When Laura Poitras was shooting her award-winning documentary “Citizenfour” in June 2013, she was very anxious that any time CIA or NSA would barge into her hotel room and will snatch the recording. So she was continuously transferring her all the data to an encrypted hard disk and then also destroying the data card in which she recorded the documentary. “When you’re in the field filming and your camera is taken by authorities, that footage is completely vulnerable,” Poitras says. “That’s where encryption is really needed.” She was filming one of the most wanted person at that time- Edward Snowden, who just revealed that NSA is collecting telecom data from all the cellular companies across the globe. Most phone cameras come equipped with encryption to store the data, and encrypted storage is both reliable and safe. Camera manufacturers don’t do encryption and so content with the journalists and the documentary makers is at huge risk.

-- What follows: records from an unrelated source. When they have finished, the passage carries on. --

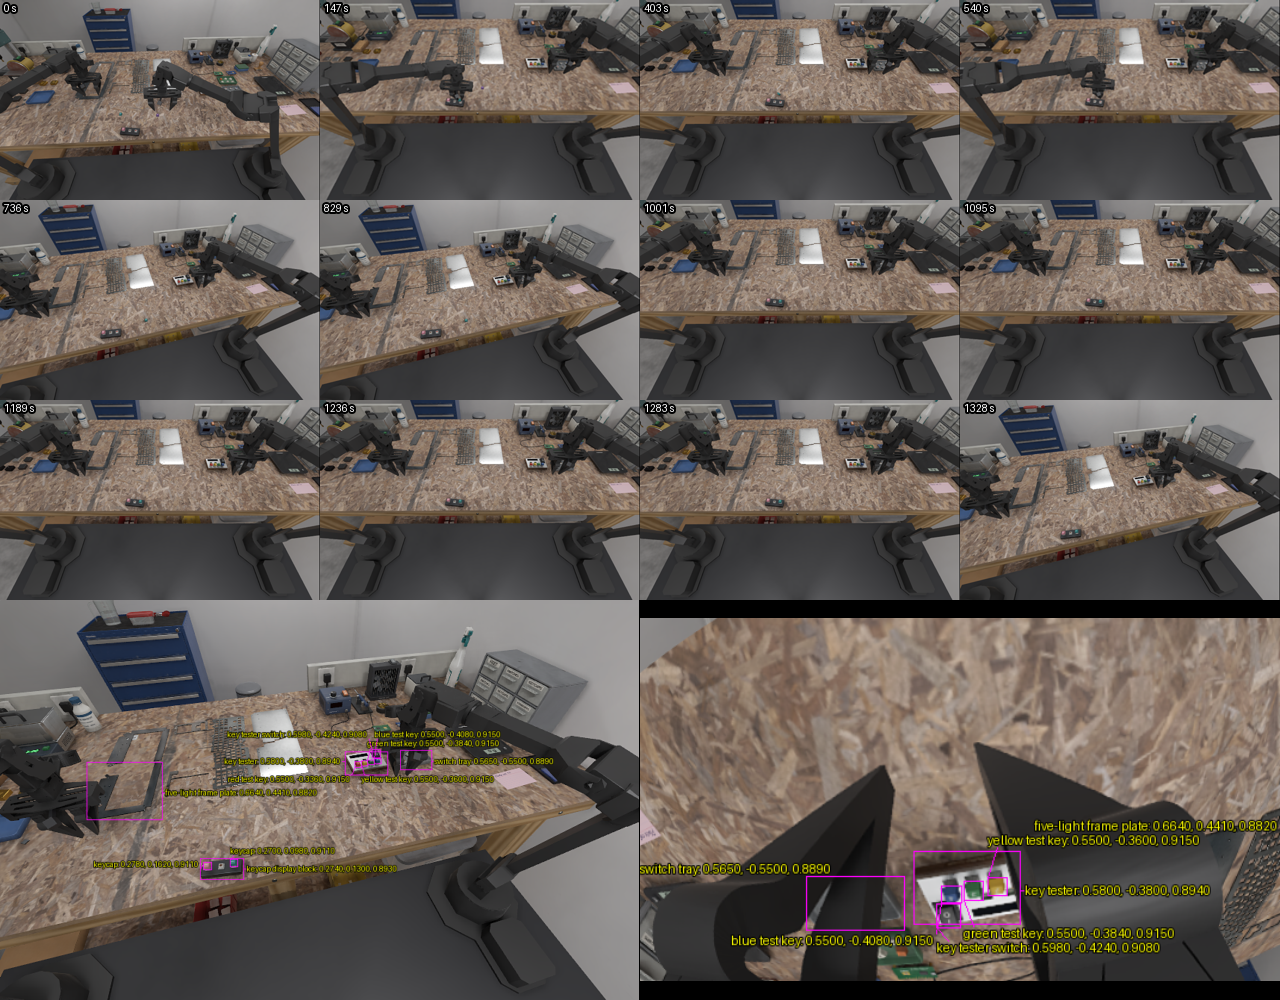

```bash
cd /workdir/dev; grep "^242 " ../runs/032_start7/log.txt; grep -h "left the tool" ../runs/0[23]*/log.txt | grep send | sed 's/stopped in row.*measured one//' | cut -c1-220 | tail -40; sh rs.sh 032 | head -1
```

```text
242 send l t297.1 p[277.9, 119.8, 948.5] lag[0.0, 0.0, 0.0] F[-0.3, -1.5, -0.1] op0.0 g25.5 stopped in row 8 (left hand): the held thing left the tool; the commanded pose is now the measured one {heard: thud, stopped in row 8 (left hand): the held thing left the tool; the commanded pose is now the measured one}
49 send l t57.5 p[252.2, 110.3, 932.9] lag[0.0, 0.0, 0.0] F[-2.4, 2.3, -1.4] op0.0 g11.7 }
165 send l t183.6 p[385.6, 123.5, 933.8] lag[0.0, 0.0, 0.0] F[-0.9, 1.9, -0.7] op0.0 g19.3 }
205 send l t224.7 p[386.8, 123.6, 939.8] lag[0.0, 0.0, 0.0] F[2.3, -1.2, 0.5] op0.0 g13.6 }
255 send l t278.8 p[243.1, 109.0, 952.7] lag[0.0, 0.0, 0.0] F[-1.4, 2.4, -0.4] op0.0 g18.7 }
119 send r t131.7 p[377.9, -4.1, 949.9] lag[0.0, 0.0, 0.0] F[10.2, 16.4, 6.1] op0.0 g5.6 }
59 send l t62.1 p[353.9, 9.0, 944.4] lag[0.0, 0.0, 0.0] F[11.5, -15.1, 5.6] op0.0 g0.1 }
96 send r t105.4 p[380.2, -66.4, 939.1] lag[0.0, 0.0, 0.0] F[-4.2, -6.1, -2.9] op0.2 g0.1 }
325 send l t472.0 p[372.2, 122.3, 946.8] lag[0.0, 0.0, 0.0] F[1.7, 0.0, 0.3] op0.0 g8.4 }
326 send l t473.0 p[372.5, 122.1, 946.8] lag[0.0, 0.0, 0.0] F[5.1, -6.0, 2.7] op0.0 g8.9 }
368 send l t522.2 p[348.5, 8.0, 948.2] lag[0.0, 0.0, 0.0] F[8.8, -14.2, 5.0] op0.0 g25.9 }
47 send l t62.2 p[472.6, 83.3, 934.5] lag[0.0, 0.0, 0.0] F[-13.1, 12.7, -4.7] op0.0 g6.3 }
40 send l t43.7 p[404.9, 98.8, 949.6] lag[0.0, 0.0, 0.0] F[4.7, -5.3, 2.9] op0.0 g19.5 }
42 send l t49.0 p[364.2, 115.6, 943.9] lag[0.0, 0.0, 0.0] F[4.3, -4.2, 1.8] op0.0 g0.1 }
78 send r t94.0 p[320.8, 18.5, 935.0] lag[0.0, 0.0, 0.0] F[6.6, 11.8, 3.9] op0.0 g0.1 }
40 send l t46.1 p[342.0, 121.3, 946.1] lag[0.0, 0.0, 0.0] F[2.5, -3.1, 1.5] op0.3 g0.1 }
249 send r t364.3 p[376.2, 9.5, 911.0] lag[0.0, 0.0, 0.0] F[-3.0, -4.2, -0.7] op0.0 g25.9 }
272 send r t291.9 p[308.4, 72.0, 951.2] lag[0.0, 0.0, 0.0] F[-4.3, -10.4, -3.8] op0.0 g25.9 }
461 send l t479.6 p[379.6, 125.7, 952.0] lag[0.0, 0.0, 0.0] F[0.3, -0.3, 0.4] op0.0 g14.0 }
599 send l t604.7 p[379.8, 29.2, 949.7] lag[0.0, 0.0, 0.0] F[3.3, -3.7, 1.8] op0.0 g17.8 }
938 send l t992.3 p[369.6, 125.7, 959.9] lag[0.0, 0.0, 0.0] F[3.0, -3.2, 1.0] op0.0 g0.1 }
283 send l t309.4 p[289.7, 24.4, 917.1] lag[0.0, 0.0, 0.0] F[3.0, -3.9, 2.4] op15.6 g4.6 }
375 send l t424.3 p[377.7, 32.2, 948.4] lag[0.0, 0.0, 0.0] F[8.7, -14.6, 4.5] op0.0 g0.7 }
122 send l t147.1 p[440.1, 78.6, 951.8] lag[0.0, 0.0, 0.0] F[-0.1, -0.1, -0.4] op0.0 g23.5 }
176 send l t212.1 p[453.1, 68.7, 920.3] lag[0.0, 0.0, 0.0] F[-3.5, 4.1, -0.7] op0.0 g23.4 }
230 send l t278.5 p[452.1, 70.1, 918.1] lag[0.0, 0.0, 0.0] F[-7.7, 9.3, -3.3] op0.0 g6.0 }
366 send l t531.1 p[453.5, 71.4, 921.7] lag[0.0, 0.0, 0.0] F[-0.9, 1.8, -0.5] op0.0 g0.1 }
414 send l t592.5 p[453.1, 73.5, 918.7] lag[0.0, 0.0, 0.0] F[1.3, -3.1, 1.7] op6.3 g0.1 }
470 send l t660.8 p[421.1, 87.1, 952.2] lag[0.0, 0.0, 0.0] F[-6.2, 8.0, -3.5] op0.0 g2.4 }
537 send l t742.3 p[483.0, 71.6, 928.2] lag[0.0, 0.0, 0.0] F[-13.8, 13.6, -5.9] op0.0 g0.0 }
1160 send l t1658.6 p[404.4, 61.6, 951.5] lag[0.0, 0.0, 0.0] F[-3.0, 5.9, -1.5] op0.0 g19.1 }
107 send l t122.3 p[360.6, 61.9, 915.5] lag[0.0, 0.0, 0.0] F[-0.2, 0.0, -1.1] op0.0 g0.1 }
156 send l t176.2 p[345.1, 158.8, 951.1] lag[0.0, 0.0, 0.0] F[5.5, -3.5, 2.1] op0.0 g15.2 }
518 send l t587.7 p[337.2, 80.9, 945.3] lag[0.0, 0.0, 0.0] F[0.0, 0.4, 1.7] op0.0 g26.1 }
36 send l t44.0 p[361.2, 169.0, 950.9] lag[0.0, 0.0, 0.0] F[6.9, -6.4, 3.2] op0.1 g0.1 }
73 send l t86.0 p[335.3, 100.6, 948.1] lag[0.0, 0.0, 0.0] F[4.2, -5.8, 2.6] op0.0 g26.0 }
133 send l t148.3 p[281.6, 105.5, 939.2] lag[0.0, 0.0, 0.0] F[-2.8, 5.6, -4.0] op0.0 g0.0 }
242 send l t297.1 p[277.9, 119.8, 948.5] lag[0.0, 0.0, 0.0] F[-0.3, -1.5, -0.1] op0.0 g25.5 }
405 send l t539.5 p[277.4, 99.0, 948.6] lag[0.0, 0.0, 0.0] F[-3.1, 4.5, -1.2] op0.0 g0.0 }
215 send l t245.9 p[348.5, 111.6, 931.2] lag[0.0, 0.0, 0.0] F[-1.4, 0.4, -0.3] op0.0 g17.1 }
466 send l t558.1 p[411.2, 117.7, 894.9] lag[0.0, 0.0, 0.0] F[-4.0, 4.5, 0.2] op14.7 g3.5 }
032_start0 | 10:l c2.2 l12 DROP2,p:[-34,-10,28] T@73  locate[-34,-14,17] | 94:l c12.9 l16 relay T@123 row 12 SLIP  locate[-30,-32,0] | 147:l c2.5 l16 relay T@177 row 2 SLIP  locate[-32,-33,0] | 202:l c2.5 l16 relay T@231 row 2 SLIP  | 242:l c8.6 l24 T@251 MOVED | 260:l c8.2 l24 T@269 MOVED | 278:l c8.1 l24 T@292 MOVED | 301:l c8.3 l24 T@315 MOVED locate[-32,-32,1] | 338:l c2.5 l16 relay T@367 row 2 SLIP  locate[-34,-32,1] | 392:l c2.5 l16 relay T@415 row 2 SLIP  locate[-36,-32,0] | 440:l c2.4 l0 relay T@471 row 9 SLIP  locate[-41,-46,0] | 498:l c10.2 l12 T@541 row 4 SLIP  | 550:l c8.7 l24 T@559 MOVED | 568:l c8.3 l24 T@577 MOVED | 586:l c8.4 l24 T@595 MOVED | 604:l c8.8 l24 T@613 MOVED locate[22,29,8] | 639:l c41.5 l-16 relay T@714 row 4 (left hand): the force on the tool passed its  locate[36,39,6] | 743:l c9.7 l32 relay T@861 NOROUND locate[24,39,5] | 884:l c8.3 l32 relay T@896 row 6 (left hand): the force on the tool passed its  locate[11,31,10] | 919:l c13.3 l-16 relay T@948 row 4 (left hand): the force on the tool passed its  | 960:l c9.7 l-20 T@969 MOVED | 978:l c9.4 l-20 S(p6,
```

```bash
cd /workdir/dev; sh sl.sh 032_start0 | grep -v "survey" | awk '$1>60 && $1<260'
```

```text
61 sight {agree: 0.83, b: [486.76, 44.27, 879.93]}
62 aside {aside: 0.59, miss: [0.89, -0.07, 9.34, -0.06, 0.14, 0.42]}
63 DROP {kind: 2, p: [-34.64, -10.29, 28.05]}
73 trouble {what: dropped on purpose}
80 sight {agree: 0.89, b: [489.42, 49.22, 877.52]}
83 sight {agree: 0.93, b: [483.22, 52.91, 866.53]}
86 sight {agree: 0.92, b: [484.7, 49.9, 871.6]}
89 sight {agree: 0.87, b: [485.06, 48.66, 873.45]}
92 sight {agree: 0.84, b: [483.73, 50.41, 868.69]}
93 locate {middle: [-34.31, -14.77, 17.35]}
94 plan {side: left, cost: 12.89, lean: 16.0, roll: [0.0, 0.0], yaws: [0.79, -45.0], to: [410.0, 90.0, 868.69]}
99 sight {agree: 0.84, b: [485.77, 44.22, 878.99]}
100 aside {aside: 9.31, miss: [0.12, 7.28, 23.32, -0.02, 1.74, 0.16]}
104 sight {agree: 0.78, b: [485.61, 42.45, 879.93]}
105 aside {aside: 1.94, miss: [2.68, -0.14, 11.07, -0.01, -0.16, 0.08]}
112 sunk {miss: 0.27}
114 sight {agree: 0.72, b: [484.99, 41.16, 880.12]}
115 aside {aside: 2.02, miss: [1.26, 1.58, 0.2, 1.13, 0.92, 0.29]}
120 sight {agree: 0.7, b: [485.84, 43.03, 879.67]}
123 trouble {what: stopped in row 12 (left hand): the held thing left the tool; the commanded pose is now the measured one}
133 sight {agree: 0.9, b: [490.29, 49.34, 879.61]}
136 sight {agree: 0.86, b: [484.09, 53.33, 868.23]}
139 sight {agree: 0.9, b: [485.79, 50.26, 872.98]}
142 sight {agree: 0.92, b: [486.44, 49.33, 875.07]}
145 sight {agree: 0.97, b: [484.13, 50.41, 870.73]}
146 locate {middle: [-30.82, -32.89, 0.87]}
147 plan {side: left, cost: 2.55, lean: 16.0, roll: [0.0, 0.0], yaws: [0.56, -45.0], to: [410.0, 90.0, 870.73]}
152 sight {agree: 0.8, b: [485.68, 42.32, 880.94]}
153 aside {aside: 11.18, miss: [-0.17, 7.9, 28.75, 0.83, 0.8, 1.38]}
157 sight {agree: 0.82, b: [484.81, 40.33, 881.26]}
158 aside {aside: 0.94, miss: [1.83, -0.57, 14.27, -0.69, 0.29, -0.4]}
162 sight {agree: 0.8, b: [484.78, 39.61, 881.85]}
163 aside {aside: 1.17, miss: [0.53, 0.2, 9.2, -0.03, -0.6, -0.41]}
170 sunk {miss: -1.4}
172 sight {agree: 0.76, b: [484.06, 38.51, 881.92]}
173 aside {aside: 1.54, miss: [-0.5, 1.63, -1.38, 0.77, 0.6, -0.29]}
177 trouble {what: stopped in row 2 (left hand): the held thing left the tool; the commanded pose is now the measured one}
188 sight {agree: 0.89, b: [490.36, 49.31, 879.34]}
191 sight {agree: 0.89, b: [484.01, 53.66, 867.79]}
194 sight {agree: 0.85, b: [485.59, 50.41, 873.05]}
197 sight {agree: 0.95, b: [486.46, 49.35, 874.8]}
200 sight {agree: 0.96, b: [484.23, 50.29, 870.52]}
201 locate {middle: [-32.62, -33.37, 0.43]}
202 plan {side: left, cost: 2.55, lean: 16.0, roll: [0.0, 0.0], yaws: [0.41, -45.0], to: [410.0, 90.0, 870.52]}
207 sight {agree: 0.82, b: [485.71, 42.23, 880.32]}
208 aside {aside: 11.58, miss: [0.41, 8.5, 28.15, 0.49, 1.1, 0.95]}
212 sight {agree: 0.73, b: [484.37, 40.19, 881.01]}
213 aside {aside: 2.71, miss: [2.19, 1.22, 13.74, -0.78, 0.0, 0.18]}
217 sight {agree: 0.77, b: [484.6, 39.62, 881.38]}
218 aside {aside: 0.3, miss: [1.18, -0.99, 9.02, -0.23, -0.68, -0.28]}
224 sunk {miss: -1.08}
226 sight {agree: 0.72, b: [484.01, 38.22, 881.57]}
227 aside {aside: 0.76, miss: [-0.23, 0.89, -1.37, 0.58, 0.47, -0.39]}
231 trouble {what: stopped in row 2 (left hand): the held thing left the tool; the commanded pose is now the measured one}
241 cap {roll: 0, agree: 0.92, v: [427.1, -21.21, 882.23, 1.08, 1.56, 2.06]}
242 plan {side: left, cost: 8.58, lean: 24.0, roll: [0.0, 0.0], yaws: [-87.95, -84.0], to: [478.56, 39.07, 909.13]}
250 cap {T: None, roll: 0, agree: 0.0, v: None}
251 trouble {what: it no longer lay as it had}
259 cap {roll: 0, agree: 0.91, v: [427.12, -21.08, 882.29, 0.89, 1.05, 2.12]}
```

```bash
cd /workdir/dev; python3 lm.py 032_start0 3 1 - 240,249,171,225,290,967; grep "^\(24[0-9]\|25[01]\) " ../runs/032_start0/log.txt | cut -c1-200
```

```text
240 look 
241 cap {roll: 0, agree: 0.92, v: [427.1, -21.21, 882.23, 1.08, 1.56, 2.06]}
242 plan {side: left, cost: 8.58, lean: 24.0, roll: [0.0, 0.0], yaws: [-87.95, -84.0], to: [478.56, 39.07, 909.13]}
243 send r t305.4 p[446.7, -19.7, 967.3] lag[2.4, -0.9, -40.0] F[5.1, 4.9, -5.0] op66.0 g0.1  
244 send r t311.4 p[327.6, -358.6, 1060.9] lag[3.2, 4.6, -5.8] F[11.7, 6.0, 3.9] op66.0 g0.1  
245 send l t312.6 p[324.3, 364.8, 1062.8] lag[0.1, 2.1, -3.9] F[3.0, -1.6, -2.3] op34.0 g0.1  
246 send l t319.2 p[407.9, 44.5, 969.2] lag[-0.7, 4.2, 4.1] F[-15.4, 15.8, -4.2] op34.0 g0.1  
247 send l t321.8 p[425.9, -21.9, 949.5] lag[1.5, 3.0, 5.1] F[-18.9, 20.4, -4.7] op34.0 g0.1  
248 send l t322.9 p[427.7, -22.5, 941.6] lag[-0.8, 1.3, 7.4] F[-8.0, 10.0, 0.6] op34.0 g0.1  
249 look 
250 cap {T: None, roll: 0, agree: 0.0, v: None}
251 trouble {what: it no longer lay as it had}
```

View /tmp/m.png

Poitras, even before filming with Snowden, was repeatedly detained at the US border and had her cameras and computers seized after she was put on a watch list due to her filmmaking in wartime Iraq. Filmmaker Andrew Berends in 2008 swallowed a SIM card from his cellphone in an attempt to prevent Nigerian police from identifying the sources who had helped him to document conflict in the Niger Delta. And when Syrian filmmaker Orwa Nyrabia was detained for three weeks by dictator Bashar Al-Assad’s regime in 2012, he says that encrypting his hard drive “saved his life.” Beyond filmmakers, photojournalists are just as vulnerable. The Committee to Protect Journalists says seizures of photojournalists’ cameras and other devices occur so often “that we could not realistically track all these incidents,” according to the group’s activism director Courtney Radsch.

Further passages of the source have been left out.